En 1847-1848, les baptistes construisirent dans Mansonville une église (122) qui fut vendue à la Church of England en 1856 puis démolie et remplacée en 1902 par l’actuelle Église anglicane St-Paul (123). Cette construction d’époque en briques rouges est unique dans le canton. Les baptistes sont alors retournés à Chapel Hill et, plus tard, au nord du village, au coin du chemin West Hill (125).

Dunkin ou West Potton a connu deux églises construites vers la fin du 19e siècle, toutes les deux encore debout. D’abord, en 1876, le Rev. Elder Reynold fit construire la Evangelical Second Advent Church aussi appelée Union Church (126) et qui servit au culte jusqu’en 1960. À la même époque, on édifia une Église anglicane sous la houlette de l’archidiacre Kerr de Glen Sutton. Elle devint l’école de Dunkin en 1923, puis une maison privée en 1951.

Entre-temps, les méthodistes continuaient leur ministère un peu partout dans le canton se servant de maisons privées et d’écoles. En 1873, ils créent une mission à Mansonville et en 1879, la New Connection Methodist Church est construite sur le site actuel de la United Church qui fut reconstruite en 1894 (124) après le grand incendie de Mansonville le 3 mars 1893 (Bailey, 1973). C’est en 1925 que les méthodistes se fusionnèrent avec plusieurs autres dénominations religieuses pour former la United Church of Canada.

L’Église catholique

Peu après l’arrivée des premiers catholiques dans la région, de 1866 à 1880, on établit ici une mission desservie par les prêtres de Sutton.

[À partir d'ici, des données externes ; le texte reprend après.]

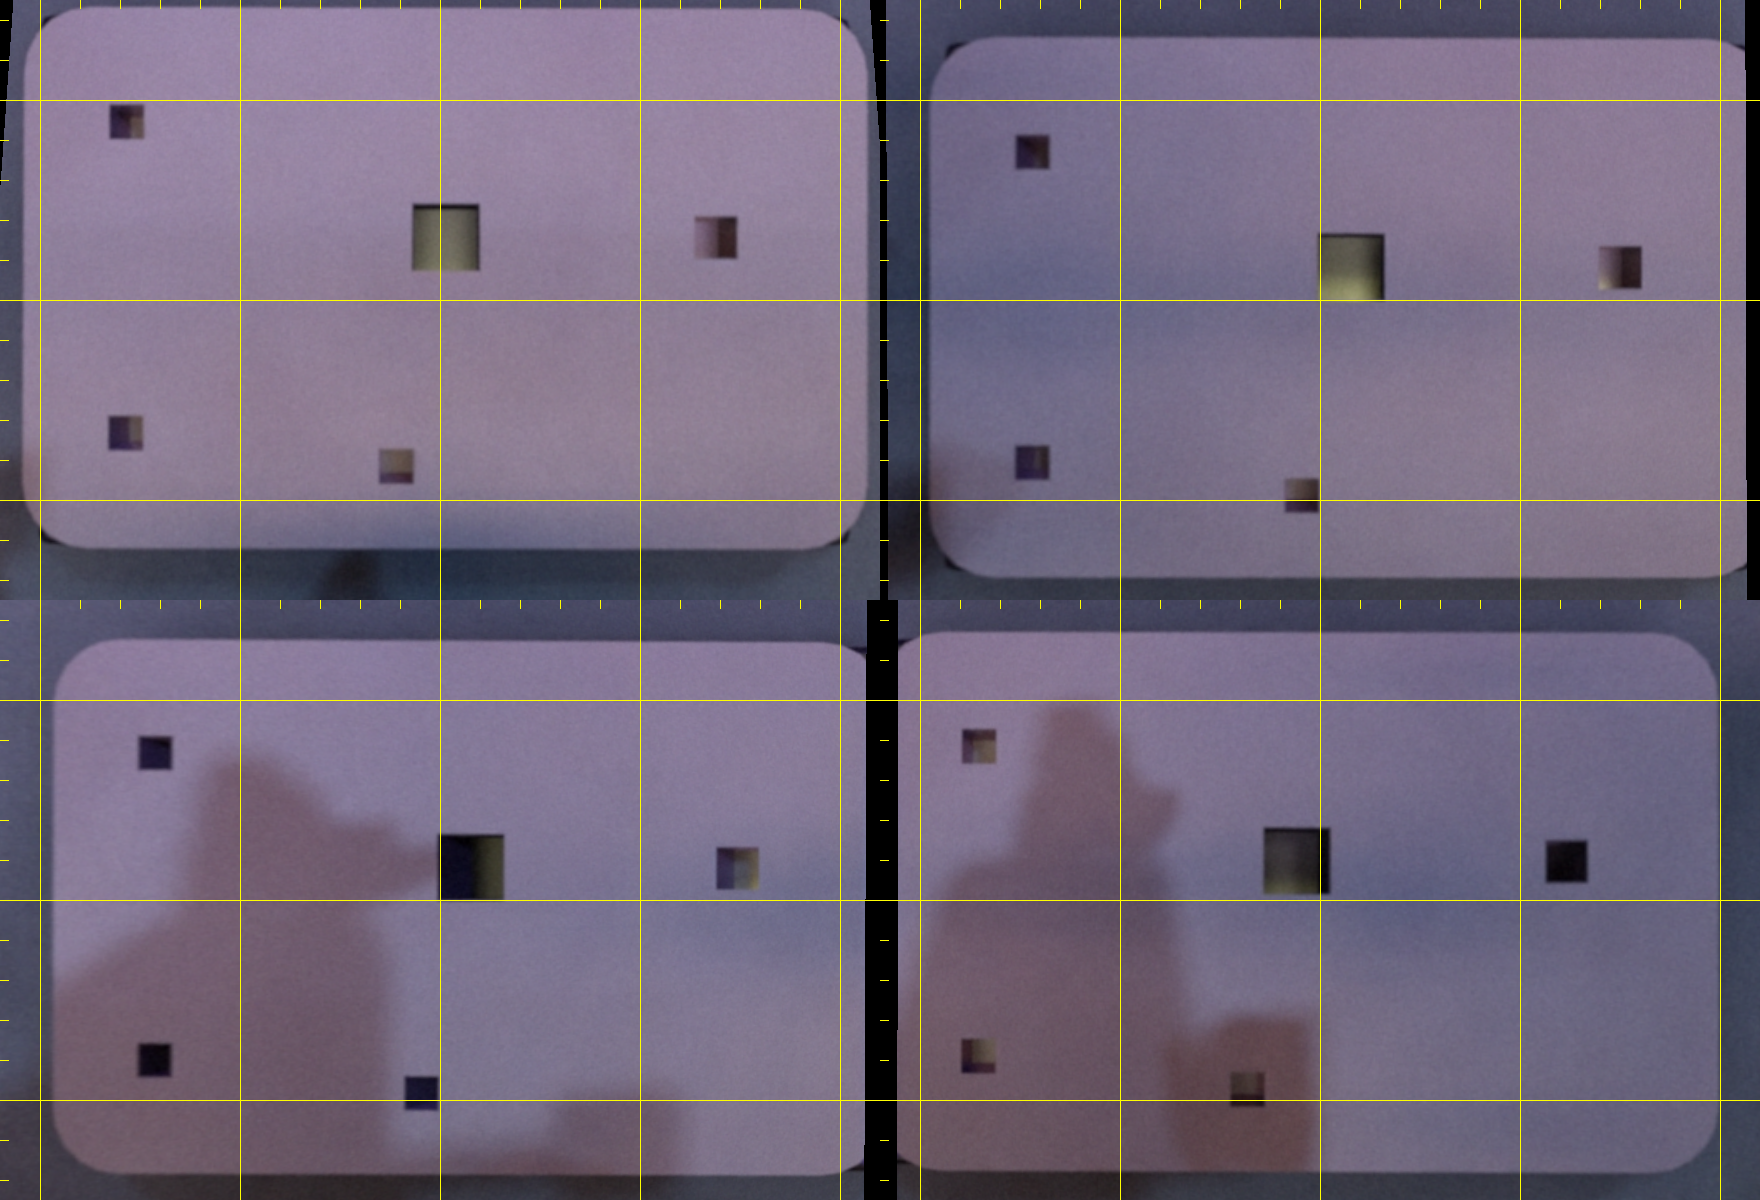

La première église catholique remonte à 1880 (127) et la paroisse connut son érection canonique et civile le 13 octobre 1890 sous le nom de St-Cajetan. La première église servira jusqu’en 1919, puis on en érige une plus grande (128-129) qui brûlera le 17 mars 1950 (134, 135). La première église fut déménagée en face et c’est maintenant la maison de la famille Carrier.

Les cimetières

Un peu comme les écoles réparties aux quatre coins du canton de Potton, ainsi en va pour les cimetières que l’on dénombre à au moins vingt, tous protestants sauf un. Les cimetières sont des témoins silencieux mais très éloquents de la vie passée. Bien entendu, on peut y retrouver ses ancêtres, leurs dates de naissance et de décès. Toutefois, une promenade dans les cimetières peut nous en dire beaucoup plus long.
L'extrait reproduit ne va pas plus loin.